The Second Door
When Emily and her six-year-old daughter, Lily, moved into the old Victorian house on the hill, it felt like a fresh start. The house creaked and groaned with age, but it was theirs. A new chapter.
The first night, Lily stood in the hallway with wide, tearful eyes.
"Mommy, I don't like my room."
Emily sighed softly and pulled back the covers. "Come on, just for tonight."

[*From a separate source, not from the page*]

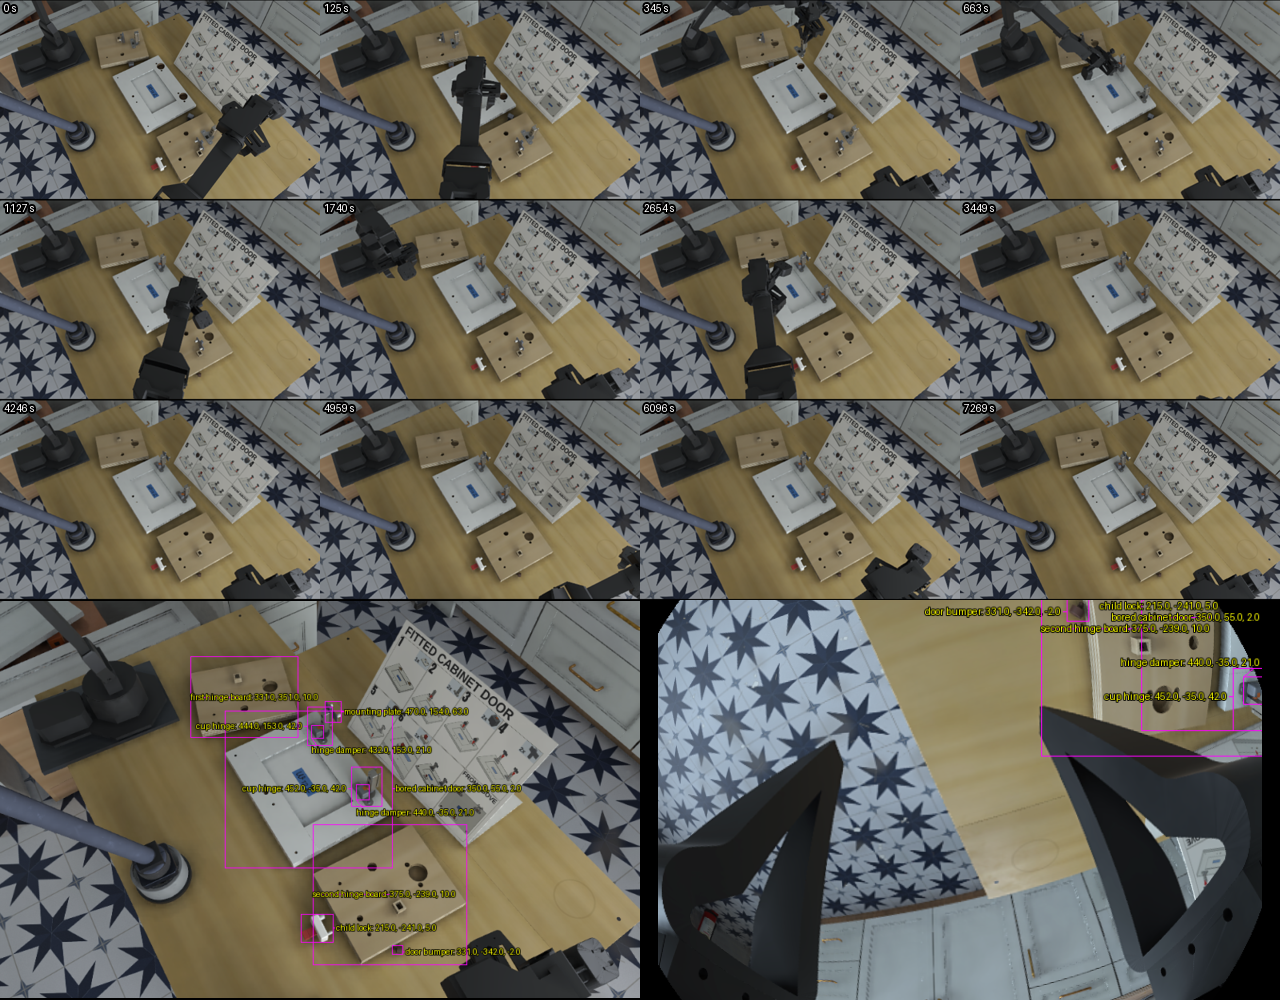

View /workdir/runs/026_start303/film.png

They curled up together in the queen-sized bed, the silence of the house punctuated by wind rattling old windowpanes. At 2:37 AM, Emily woke to a soft scratching sound. She blinked in the darkness, holding her breath. It was coming from behind the large dresser against the far wall.
She rose slowly, careful not to wake Lily, and crossed the room. The sound stopped.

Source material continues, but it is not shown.